Cátia, nome fictício porque tem medo que isto prejudique ainda mais o seu processo, paga Segurança Social desde que trabalha — o mês passado foram mais de 100 euros. “Estou muito indignada por ficar tanto tempo à espera”, refere. “Este problema não é só meu, somos muitos nesta situação”, sublinha.
Serviço entupido
Sublinhou ainda que simplificou os procedimentos, nomeadamente com um mecanismo que permite a renovação de autorizações de residência de forma automática para quem é trabalhador, algo que funciona desde 21 de Julho e por meio da qual já foram renovadas 47 mil autorizações. Desde a semana passada que esta funcionalidade pode ser feita também por cidadãos da União Europeia e seus familiares e o objectivo é alargá-la a outras categorias de estrangeiros residentes em Portugal, refere.
Apesar de considerar positiva a funcionalidade de renovação automática, Flora Silva refere que deveria ser alargada a outras autorizações. Queixa-se do serviço telefónico do SEF: a associação chegou a fazer mais de mil tentativas seguidas de contacto telefónico. A Olho Vivo conseguiu fazer poucas centenas de marcações online. Do mesmo se queixa a Solidariedade Imigrante: no dia em que abriram as marcações, o sistema esteve todo em baixo. “Na terça-feira conseguiu-se fazer alguns agendamentos. A Solim fez uns 50 mas temos centenas mais”, queixa-se Timóteo Macedo. Ainda receberam algumas marcações para este ano, mas tem para Abril, Maio e Junho de 2021. Critica: “Os portais servem para quem domina a língua portuguesa e tem conhecimento de informática. É preciso haver sistemas adaptados para não haver quem fique para trás.”

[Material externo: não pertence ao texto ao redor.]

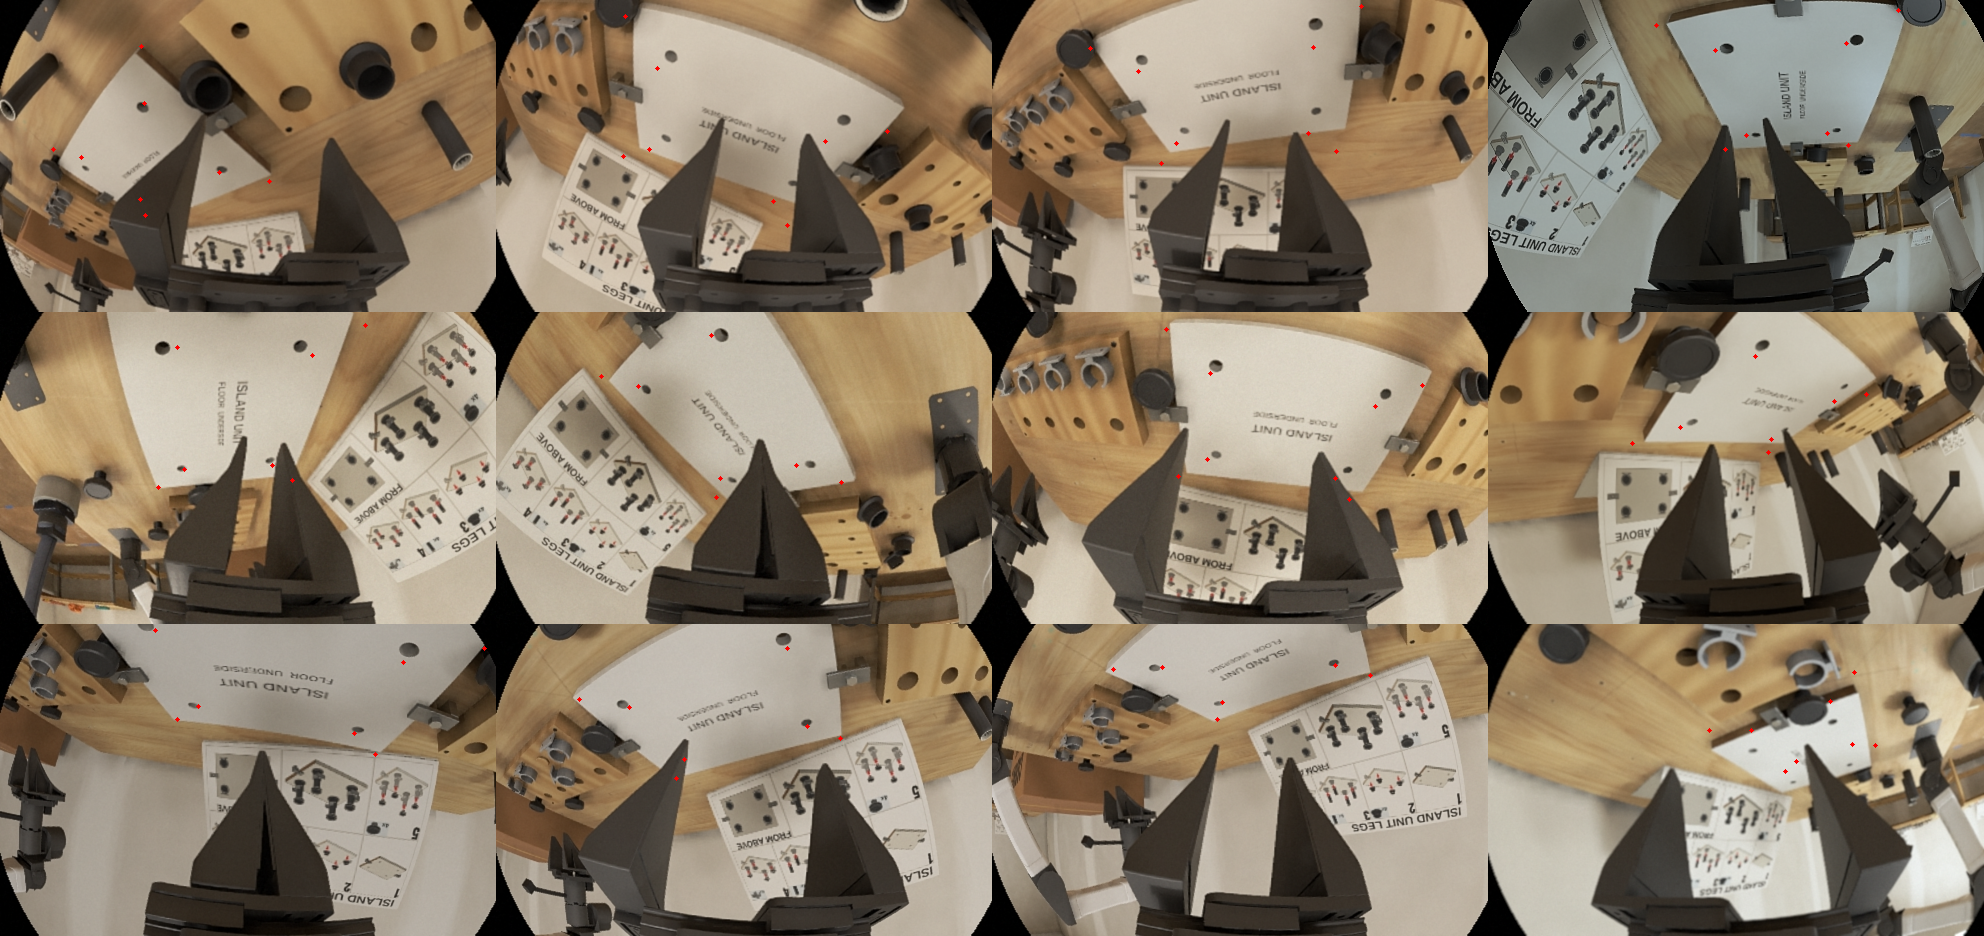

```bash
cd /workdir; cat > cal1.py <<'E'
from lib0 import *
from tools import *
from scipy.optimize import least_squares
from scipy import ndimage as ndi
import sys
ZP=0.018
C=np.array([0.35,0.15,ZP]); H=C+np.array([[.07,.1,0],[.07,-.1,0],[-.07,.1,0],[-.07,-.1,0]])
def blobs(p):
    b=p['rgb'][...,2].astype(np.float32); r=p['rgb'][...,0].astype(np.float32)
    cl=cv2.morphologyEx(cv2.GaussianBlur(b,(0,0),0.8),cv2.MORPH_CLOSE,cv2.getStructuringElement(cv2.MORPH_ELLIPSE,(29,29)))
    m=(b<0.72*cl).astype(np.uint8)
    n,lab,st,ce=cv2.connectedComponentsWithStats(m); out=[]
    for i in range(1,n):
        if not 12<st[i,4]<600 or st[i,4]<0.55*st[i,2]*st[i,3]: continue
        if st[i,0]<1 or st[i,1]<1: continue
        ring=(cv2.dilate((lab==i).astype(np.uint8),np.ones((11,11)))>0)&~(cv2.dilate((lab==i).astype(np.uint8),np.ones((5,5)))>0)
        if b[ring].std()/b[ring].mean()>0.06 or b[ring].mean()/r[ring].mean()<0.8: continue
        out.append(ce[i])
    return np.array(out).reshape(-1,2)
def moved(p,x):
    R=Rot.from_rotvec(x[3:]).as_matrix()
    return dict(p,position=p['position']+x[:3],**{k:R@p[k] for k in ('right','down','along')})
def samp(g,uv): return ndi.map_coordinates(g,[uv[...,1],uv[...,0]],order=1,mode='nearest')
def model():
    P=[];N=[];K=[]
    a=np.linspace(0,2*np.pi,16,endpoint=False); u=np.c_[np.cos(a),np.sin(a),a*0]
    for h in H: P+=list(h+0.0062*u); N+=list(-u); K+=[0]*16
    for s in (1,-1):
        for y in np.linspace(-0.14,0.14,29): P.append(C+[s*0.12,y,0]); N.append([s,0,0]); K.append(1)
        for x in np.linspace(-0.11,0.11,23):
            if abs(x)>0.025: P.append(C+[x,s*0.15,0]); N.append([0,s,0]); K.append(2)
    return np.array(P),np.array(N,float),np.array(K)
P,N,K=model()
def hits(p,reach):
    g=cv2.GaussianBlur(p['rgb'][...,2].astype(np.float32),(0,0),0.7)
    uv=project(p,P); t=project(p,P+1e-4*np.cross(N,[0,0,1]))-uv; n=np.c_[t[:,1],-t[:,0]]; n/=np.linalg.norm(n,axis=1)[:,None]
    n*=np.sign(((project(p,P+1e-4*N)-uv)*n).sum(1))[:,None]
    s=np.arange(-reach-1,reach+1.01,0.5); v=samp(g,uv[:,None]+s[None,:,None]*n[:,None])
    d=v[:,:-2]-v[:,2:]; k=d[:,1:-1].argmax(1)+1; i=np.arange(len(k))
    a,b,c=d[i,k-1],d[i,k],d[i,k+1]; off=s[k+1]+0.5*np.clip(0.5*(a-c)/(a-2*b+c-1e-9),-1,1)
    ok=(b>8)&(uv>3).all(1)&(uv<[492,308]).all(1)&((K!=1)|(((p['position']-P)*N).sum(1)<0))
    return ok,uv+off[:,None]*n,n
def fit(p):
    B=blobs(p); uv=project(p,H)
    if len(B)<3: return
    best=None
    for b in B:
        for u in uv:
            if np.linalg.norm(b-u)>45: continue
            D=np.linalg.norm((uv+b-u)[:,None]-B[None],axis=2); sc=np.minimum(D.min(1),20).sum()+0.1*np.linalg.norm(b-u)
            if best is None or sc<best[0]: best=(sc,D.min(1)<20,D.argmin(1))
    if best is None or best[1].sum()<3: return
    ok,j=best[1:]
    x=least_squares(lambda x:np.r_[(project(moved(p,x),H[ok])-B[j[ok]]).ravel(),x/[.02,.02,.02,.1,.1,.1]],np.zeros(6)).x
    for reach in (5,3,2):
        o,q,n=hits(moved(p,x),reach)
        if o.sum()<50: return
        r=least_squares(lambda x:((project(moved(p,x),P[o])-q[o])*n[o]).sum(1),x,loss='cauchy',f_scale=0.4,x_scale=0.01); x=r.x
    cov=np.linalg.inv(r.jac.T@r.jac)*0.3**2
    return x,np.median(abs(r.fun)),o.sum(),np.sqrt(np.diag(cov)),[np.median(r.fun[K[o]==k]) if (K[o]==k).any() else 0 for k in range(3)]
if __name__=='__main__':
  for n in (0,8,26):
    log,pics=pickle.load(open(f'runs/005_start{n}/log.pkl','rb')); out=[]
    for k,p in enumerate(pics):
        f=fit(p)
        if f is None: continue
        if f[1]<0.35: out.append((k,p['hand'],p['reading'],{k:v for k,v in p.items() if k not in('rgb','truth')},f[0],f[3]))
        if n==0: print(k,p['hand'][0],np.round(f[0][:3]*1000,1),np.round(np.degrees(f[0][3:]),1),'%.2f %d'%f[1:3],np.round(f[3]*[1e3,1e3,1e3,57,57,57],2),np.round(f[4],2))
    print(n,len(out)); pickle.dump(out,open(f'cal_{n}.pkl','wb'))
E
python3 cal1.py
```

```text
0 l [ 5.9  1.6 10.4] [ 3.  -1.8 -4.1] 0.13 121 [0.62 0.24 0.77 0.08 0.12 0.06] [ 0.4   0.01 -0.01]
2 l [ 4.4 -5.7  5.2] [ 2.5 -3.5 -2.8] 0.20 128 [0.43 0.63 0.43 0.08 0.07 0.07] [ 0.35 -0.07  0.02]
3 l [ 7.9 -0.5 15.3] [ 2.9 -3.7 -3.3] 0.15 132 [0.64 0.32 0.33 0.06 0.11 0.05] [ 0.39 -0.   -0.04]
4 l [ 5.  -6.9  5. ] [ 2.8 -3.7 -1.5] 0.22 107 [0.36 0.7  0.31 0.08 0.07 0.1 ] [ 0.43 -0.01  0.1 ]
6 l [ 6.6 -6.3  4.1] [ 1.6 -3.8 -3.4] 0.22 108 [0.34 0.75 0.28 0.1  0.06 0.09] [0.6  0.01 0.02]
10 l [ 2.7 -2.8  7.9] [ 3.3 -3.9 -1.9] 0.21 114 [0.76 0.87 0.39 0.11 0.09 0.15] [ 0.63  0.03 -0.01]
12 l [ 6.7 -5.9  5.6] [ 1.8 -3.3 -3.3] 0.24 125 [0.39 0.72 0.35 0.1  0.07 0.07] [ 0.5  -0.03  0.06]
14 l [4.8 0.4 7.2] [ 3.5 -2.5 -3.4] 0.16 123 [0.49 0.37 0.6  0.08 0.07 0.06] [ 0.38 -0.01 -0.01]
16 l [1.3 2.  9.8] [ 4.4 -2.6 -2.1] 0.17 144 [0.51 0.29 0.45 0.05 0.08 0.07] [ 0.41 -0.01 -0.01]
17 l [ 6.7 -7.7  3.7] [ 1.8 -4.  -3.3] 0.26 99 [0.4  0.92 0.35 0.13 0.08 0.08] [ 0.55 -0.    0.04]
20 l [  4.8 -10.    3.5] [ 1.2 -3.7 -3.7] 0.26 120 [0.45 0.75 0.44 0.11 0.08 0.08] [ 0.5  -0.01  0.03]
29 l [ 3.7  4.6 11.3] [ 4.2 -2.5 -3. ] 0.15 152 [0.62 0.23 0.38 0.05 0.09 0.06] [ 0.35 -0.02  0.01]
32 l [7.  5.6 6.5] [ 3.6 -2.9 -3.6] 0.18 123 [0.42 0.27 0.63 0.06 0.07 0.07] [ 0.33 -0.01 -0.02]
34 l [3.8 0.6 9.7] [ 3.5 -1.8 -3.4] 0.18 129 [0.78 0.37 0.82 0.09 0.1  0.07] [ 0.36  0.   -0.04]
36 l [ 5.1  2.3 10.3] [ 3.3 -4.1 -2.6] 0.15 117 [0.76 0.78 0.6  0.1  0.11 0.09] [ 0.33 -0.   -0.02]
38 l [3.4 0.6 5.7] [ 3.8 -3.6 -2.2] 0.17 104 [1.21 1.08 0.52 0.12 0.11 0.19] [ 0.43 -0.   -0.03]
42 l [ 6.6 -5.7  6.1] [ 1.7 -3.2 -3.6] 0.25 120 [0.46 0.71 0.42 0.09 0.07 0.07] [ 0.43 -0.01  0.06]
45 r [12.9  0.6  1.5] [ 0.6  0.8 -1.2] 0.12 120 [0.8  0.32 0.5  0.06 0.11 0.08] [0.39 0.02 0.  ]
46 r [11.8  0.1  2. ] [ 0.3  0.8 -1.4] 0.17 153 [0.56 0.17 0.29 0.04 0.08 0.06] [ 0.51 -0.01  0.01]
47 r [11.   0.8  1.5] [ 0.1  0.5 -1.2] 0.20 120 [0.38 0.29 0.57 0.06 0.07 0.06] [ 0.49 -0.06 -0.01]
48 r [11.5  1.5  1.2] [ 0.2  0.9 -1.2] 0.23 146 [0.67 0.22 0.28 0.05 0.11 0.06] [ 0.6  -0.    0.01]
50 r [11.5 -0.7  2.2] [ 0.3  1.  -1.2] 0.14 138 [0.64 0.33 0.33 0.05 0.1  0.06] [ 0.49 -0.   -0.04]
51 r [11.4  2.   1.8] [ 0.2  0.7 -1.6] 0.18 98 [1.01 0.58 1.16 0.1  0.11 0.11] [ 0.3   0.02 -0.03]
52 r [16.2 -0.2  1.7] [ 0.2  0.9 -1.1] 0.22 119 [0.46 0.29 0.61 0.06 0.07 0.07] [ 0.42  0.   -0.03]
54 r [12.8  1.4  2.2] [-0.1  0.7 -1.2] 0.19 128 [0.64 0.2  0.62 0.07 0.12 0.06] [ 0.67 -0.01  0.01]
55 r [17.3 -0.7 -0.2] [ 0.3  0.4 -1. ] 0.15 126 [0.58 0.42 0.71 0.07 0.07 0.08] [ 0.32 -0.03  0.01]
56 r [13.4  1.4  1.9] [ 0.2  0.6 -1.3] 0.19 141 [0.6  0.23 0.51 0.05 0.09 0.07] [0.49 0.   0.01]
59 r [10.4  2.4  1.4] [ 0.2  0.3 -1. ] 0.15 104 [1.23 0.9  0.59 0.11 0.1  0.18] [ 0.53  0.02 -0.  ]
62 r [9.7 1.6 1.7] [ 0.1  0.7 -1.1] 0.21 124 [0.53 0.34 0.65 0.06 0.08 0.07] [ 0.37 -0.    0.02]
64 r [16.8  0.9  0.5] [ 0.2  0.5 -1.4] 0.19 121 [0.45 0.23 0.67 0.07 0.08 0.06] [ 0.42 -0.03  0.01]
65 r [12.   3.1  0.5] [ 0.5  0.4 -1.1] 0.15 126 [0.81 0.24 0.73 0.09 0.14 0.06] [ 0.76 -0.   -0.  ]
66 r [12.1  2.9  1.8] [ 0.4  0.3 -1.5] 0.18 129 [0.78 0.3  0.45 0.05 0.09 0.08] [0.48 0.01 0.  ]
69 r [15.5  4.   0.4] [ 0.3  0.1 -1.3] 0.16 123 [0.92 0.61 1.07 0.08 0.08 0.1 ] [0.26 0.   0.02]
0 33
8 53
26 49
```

Efeito pandemia em serviços: imigração desce 16%
Entretanto, ao que tudo indica as quebras no serviço reflectiram-se nos números de regularizações. Desde Janeiro, e até 28 de Agosto, que o SEF regularizou menos 14.265 imigrantes do que no período homólogo do ano passado, ou seja, uma descida de 16%. A descida de 87.238 para 72.973 novas autorizações de residência concedidas não significa um abrandamento no crescimento da comunidade estrangeira em Portugal, já que, segundo o serviço, reflecte antes os efeitos do facto de os serviços oficiais terem estado encerrados durante a pandemia.
As grandes diferenças entre este ano e 2019 é que Angola, com 3.357 autorizações, passou para 3º lugar entre as nacionalidades mais representadas, e Itália saiu do 3º lugar para ficar em sétimo lugar, com 2.935 autorizações. O Brasil continua a liderar a lista com 29.289 títulos (foram 32.544 em período homólogo de 2019), seguido do Reino Unido (efeito Brexit, com 3.555, menos do que os 5.680 do ano passado).
Índia mantém-se em quarto lugar com 3.294 e Cabo Verde (3.122) ultrapassa o Nepal ficando no quinto lugar (Nepal passa a sexto, com 2.970); já a Guiné-Bissau, com 2.541, passa do nono para o oitavo lugar e Espanha mantém o décimo lugar com 1.734, França está agora em nono lugar, com 2.319 títulos, quando no ano passado estava em sexto lugar.